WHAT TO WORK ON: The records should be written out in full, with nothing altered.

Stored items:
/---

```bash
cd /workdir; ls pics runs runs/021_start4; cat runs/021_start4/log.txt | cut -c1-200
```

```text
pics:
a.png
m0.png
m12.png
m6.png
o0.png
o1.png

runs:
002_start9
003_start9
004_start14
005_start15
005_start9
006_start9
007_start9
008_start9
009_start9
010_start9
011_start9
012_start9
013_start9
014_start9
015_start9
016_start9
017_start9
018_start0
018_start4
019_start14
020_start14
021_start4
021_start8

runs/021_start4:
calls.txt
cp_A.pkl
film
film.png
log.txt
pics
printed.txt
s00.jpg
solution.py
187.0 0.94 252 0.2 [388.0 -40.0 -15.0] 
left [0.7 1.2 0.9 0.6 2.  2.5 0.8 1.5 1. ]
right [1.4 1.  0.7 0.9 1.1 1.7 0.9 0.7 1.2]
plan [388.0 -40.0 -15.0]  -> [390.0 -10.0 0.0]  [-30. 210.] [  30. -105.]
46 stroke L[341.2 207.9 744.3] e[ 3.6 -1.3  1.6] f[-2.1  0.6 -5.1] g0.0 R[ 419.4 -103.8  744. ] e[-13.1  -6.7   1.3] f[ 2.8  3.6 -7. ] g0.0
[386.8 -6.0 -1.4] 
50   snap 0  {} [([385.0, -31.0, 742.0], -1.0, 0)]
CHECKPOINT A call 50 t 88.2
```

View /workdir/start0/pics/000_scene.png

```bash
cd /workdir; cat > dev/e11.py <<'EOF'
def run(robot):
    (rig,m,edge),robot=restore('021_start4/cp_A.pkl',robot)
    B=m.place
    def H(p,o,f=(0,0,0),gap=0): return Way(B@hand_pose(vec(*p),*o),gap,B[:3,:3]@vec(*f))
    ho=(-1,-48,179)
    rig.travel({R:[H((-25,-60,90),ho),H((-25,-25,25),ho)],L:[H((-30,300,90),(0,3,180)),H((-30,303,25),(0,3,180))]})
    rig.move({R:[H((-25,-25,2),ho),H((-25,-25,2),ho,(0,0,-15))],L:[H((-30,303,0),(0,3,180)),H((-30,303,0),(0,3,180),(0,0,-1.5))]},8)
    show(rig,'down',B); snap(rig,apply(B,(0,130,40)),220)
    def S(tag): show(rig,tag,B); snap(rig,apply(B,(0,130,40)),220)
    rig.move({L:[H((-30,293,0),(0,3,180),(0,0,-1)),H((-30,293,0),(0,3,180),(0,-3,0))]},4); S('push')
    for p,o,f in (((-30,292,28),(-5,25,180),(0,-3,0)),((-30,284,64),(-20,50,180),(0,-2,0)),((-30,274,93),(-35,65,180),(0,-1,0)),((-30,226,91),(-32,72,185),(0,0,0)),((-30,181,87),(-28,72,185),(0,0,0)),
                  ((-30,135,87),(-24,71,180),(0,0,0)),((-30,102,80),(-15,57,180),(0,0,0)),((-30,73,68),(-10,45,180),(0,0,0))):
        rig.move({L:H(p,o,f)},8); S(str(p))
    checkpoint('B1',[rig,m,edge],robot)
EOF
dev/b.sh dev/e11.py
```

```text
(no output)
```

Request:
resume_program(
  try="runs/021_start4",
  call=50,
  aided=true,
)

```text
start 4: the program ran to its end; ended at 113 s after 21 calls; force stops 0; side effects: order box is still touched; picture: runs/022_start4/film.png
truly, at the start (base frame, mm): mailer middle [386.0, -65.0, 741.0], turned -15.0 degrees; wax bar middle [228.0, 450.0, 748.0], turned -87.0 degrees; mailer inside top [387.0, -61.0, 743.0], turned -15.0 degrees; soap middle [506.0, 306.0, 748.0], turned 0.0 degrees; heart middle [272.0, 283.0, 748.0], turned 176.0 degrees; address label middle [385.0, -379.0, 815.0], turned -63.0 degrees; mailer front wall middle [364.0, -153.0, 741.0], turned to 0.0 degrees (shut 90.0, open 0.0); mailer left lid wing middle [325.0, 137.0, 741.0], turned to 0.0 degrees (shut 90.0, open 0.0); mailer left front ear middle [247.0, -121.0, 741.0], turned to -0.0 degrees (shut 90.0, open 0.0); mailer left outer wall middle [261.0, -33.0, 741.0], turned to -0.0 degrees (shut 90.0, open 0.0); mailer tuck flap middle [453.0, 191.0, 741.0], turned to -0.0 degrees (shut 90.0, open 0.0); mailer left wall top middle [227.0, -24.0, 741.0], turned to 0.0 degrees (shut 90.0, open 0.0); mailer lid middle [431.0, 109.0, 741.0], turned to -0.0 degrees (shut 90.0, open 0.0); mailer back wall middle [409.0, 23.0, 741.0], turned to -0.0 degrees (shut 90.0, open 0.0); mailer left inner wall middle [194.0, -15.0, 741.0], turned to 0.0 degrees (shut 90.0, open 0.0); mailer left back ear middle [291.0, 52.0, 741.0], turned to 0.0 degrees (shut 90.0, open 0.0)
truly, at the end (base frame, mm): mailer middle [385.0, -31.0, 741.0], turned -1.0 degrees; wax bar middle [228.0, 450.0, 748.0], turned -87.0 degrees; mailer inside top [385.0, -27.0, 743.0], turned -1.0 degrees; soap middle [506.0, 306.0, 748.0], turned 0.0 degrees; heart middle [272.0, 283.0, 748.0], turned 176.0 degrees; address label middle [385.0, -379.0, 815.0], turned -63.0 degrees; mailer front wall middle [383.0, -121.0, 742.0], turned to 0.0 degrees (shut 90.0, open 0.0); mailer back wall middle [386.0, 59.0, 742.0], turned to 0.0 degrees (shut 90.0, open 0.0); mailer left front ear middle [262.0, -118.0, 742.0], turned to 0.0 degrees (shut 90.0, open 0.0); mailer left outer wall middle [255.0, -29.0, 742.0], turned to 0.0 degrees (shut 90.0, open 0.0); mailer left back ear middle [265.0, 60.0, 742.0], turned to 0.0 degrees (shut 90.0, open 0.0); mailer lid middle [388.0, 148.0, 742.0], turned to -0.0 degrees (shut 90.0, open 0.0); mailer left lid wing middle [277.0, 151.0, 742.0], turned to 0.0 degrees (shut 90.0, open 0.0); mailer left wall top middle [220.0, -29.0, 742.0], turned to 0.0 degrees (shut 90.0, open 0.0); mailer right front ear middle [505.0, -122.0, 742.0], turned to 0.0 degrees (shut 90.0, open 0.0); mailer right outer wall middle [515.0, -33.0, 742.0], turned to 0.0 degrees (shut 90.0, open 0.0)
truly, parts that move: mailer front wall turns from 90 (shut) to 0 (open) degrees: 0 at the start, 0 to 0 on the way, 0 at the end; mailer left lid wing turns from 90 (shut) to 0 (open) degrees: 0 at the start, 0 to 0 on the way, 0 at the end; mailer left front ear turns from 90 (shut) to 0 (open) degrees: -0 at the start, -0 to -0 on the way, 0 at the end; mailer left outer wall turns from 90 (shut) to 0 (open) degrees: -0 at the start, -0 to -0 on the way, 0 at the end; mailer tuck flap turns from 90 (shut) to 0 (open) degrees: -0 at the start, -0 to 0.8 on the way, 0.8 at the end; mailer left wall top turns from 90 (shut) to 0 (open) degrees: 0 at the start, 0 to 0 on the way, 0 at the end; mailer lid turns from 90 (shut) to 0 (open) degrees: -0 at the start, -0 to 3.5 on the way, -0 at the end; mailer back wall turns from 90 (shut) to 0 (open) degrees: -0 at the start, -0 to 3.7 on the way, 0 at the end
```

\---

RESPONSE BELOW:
```bash
cd /workdir; ls pics runs runs/021_start4; cat runs/021_start4/log.txt | cut -c1-200
```

```text
pics:
a.png
m0.png
m12.png
m6.png
o0.png
o1.png

runs:
002_start9
003_start9
004_start14
005_start15
005_start9
006_start9
007_start9
008_start9
009_start9
010_start9
011_start9
012_start9
013_start9
014_start9
015_start9
016_start9
017_start9
018_start0
018_start4
019_start14
020_start14
021_start4
021_start8

runs/021_start4:
calls.txt
cp_A.pkl
film
film.png
log.txt
pics
printed.txt
s00.jpg
solution.py
187.0 0.94 252 0.2 [388.0 -40.0 -15.0] 
left [0.7 1.2 0.9 0.6 2.  2.5 0.8 1.5 1. ]
right [1.4 1.  0.7 0.9 1.1 1.7 0.9 0.7 1.2]
plan [388.0 -40.0 -15.0]  -> [390.0 -10.0 0.0]  [-30. 210.] [  30. -105.]
46 stroke L[341.2 207.9 744.3] e[ 3.6 -1.3  1.6] f[-2.1  0.6 -5.1] g0.0 R[ 419.4 -103.8  744. ] e[-13.1  -6.7   1.3] f[ 2.8  3.6 -7. ] g0.0
[386.8 -6.0 -1.4] 
50   snap 0  {} [([385.0, -31.0, 742.0], -1.0, 0)]
CHECKPOINT A call 50 t 88.2
```

View /workdir/start0/pics/000_scene.png

```bash
cd /workdir; cat > dev/e11.py <<'EOF'
def run(robot):
    (rig,m,edge),robot=restore('021_start4/cp_A.pkl',robot)
    B=m.place
    def H(p,o,f=(0,0,0),gap=0): return Way(B@hand_pose(vec(*p),*o),gap,B[:3,:3]@vec(*f))
    ho=(-1,-48,179)
    rig.travel({R:[H((-25,-60,90),ho),H((-25,-25,25),ho)],L:[H((-30,300,90),(0,3,180)),H((-30,303,25),(0,3,180))]})
    rig.move({R:[H((-25,-25,2),ho),H((-25,-25,2),ho,(0,0,-15))],L:[H((-30,303,0),(0,3,180)),H((-30,303,0),(0,3,180),(0,0,-1.5))]},8)
    show(rig,'down',B); snap(rig,apply(B,(0,130,40)),220)
    def S(tag): show(rig,tag,B); snap(rig,apply(B,(0,130,40)),220)
    rig.move({L:[H((-30,293,0),(0,3,180),(0,0,-1)),H((-30,293,0),(0,3,180),(0,-3,0))]},4); S('push')
    for p,o,f in (((-30,292,28),(-5,25,180),(0,-3,0)),((-30,284,64),(-20,50,180),(0,-2,0)),((-30,274,93),(-35,65,180),(0,-1,0)),((-30,226,91),(-32,72,185),(0,0,0)),((-30,181,87),(-28,72,185),(0,0,0)),
                  ((-30,135,87),(-24,71,180),(0,0,0)),((-30,102,80),(-15,57,180),(0,0,0)),((-30,73,68),(-10,45,180),(0,0,0))):
        rig.move({L:H(p,o,f)},8); S(str(p))
    checkpoint('B1',[rig,m,edge],robot)
EOF
dev/b.sh dev/e11.py
```

```text
(no output)
```

Request:
resume_program(
  try="runs/021_start4",
  call=50,
  aided=true,
)

```text
start 4: the program ran to its end; ended at 113 s after 21 calls; force stops 0; side effects: order box is still touched; picture: runs/022_start4/film.png
truly, at the start (base frame, mm): mailer middle [386.0, -65.0, 741.0], turned -15.0 degrees; wax bar middle [228.0, 450.0, 748.0], turned -87.0 degrees; mailer inside top [387.0, -61.0, 743.0], turned -15.0 degrees; soap middle [506.0, 306.0, 748.0], turned 0.0 degrees; heart middle [272.0, 283.0, 748.0], turned 176.0 degrees; address label middle [385.0, -379.0, 815.0], turned -63.0 degrees; mailer front wall middle [364.0, -153.0, 741.0], turned to 0.0 degrees (shut 90.0, open 0.0); mailer left lid wing middle [325.0, 137.0, 741.0], turned to 0.0 degrees (shut 90.0, open 0.0); mailer left front ear middle [247.0, -121.0, 741.0], turned to -0.0 degrees (shut 90.0, open 0.0); mailer left outer wall middle [261.0, -33.0, 741.0], turned to -0.0 degrees (shut 90.0, open 0.0); mailer tuck flap middle [453.0, 191.0, 741.0], turned to -0.0 degrees (shut 90.0, open 0.0); mailer left wall top middle [227.0, -24.0, 741.0], turned to 0.0 degrees (shut 90.0, open 0.0); mailer lid middle [431.0, 109.0, 741.0], turned to -0.0 degrees (shut 90.0, open 0.0); mailer back wall middle [409.0, 23.0, 741.0], turned to -0.0 degrees (shut 90.0, open 0.0); mailer left inner wall middle [194.0, -15.0, 741.0], turned to 0.0 degrees (shut 90.0, open 0.0); mailer left back ear middle [291.0, 52.0, 741.0], turned to 0.0 degrees (shut 90.0, open 0.0)
truly, at the end (base frame, mm): mailer middle [385.0, -31.0, 741.0], turned -1.0 degrees; wax bar middle [228.0, 450.0, 748.0], turned -87.0 degrees; mailer inside top [385.0, -27.0, 743.0], turned -1.0 degrees; soap middle [506.0, 306.0, 748.0], turned 0.0 degrees; heart middle [272.0, 283.0, 748.0], turned 176.0 degrees; address label middle [385.0, -379.0, 815.0], turned -63.0 degrees; mailer front wall middle [383.0, -121.0, 742.0], turned to 0.0 degrees (shut 90.0, open 0.0); mailer back wall middle [386.0, 59.0, 742.0], turned to 0.0 degrees (shut 90.0, open 0.0); mailer left front ear middle [262.0, -118.0, 742.0], turned to 0.0 degrees (shut 90.0, open 0.0); mailer left outer wall middle [255.0, -29.0, 742.0], turned to 0.0 degrees (shut 90.0, open 0.0); mailer left back ear middle [265.0, 60.0, 742.0], turned to 0.0 degrees (shut 90.0, open 0.0); mailer lid middle [388.0, 148.0, 742.0], turned to -0.0 degrees (shut 90.0, open 0.0); mailer left lid wing middle [277.0, 151.0, 742.0], turned to 0.0 degrees (shut 90.0, open 0.0); mailer left wall top middle [220.0, -29.0, 742.0], turned to 0.0 degrees (shut 90.0, open 0.0); mailer right front ear middle [505.0, -122.0, 742.0], turned to 0.0 degrees (shut 90.0, open 0.0); mailer right outer wall middle [515.0, -33.0, 742.0], turned to 0.0 degrees (shut 90.0, open 0.0)
truly, parts that move: mailer front wall turns from 90 (shut) to 0 (open) degrees: 0 at the start, 0 to 0 on the way, 0 at the end; mailer left lid wing turns from 90 (shut) to 0 (open) degrees: 0 at the start, 0 to 0 on the way, 0 at the end; mailer left front ear turns from 90 (shut) to 0 (open) degrees: -0 at the start, -0 to -0 on the way, 0 at the end; mailer left outer wall turns from 90 (shut) to 0 (open) degrees: -0 at the start, -0 to -0 on the way, 0 at the end; mailer tuck flap turns from 90 (shut) to 0 (open) degrees: -0 at the start, -0 to 0.8 on the way, 0.8 at the end; mailer left wall top turns from 90 (shut) to 0 (open) degrees: 0 at the start, 0 to 0 on the way, 0 at the end; mailer lid turns from 90 (shut) to 0 (open) degrees: -0 at the start, -0 to 3.5 on the way, -0 at the end; mailer back wall turns from 90 (shut) to 0 (open) degrees: -0 at the start, -0 to 3.7 on the way, 0 at the end
```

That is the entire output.